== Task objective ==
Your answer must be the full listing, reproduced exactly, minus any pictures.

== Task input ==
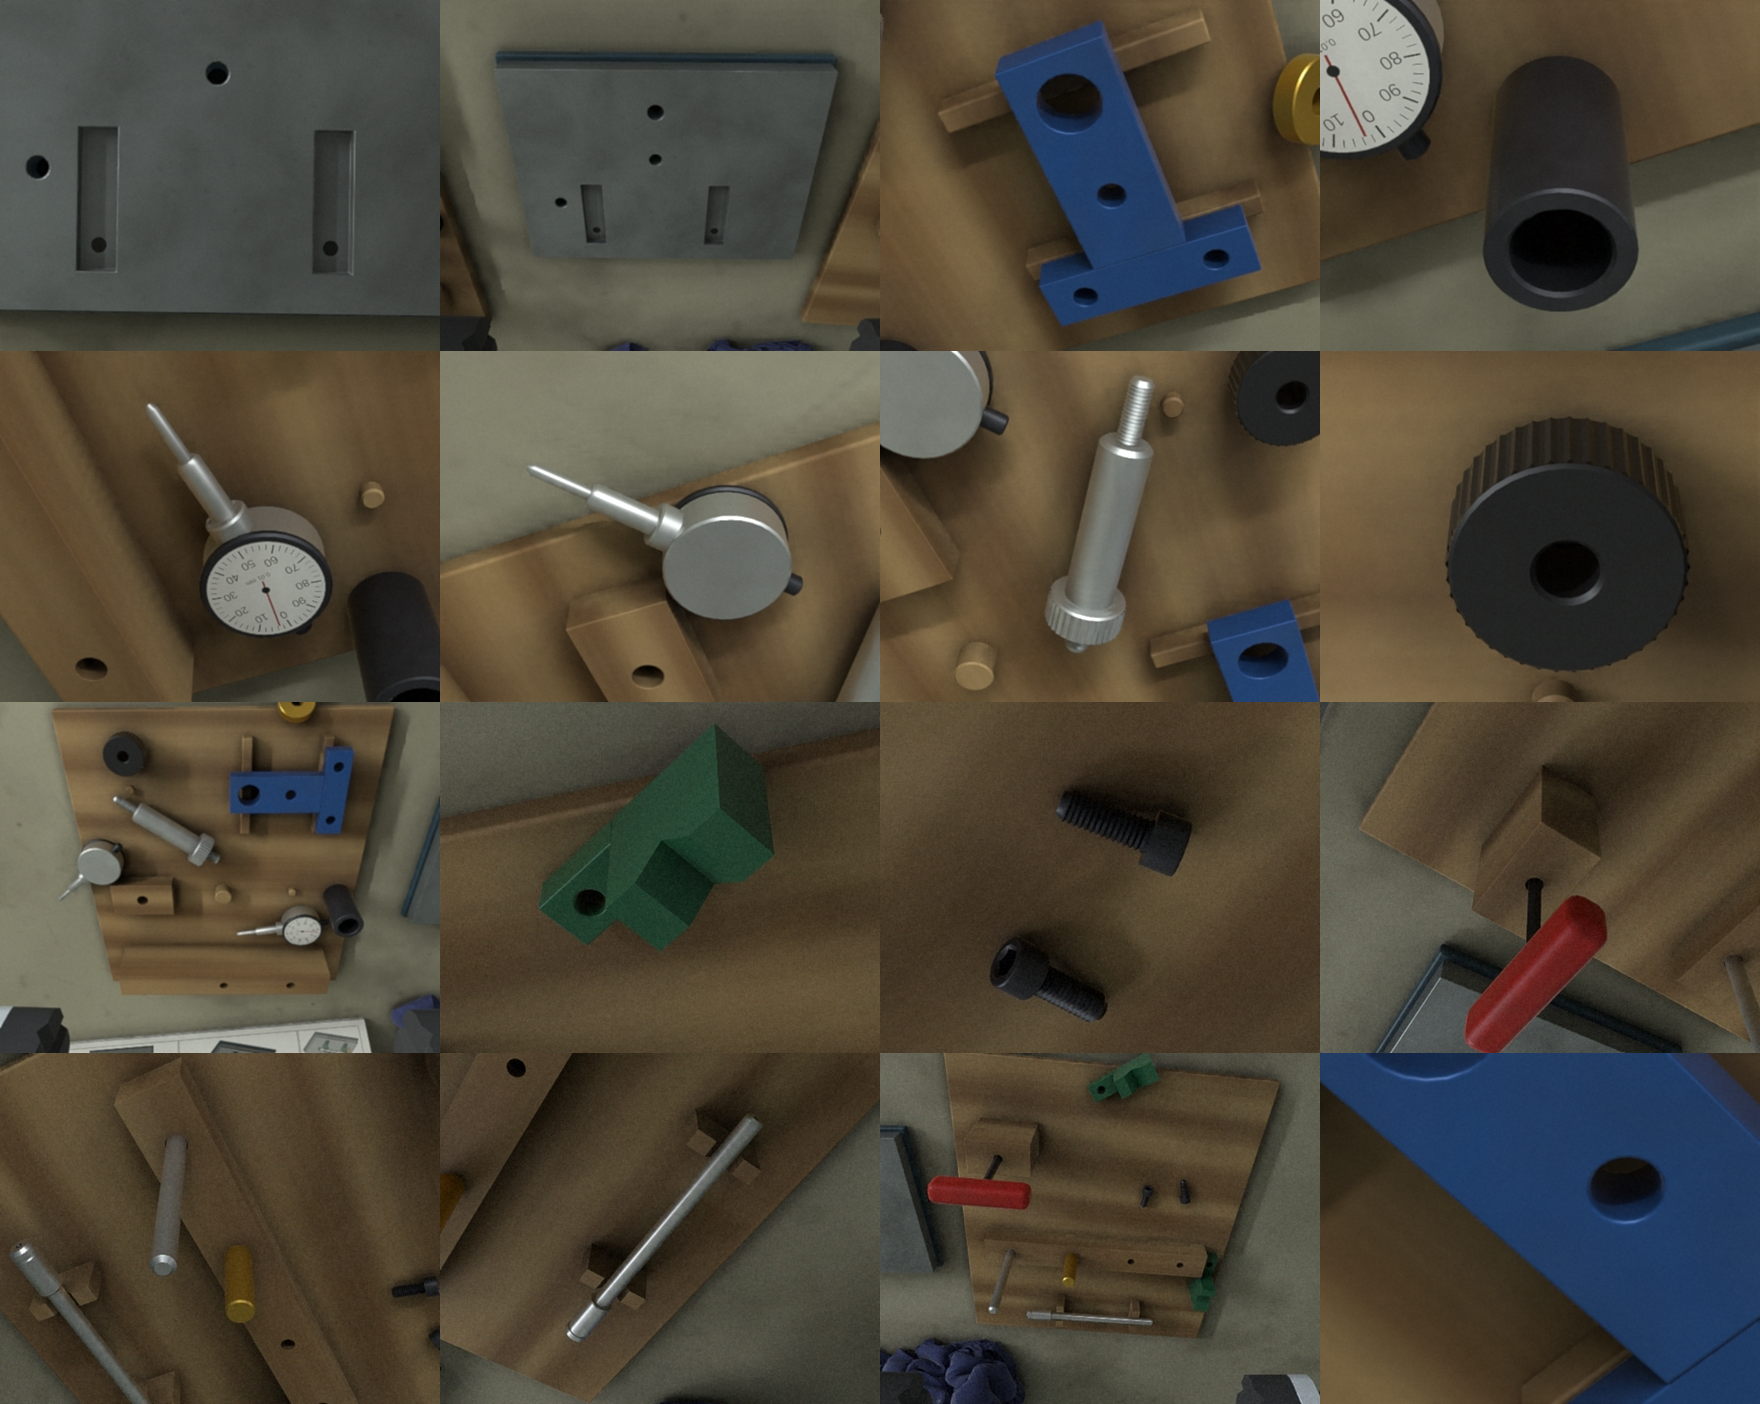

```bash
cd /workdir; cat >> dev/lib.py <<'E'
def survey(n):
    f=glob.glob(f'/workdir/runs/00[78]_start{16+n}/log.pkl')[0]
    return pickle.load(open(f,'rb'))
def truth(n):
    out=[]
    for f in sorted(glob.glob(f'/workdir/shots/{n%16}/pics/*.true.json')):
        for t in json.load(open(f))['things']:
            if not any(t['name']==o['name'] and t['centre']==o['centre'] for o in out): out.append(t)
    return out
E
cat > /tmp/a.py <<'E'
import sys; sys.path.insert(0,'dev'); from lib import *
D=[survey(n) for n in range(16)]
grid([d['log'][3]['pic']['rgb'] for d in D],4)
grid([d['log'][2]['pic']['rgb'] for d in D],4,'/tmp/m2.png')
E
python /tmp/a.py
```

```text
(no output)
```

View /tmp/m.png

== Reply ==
```bash
cd /workdir; cat >> dev/lib.py <<'E'
def survey(n):
    f=glob.glob(f'/workdir/runs/00[78]_start{16+n}/log.pkl')[0]
    return pickle.load(open(f,'rb'))
def truth(n):
    out=[]
    for f in sorted(glob.glob(f'/workdir/shots/{n%16}/pics/*.true.json')):
        for t in json.load(open(f))['things']:
            if not any(t['name']==o['name'] and t['centre']==o['centre'] for o in out): out.append(t)
    return out
E
cat > /tmp/a.py <<'E'
import sys; sys.path.insert(0,'dev'); from lib import *
D=[survey(n) for n in range(16)]
grid([d['log'][3]['pic']['rgb'] for d in D],4)
grid([d['log'][2]['pic']['rgb'] for d in D],4,'/tmp/m2.png')
E
python /tmp/a.py
```

```text
(no output)
```

View /tmp/m.png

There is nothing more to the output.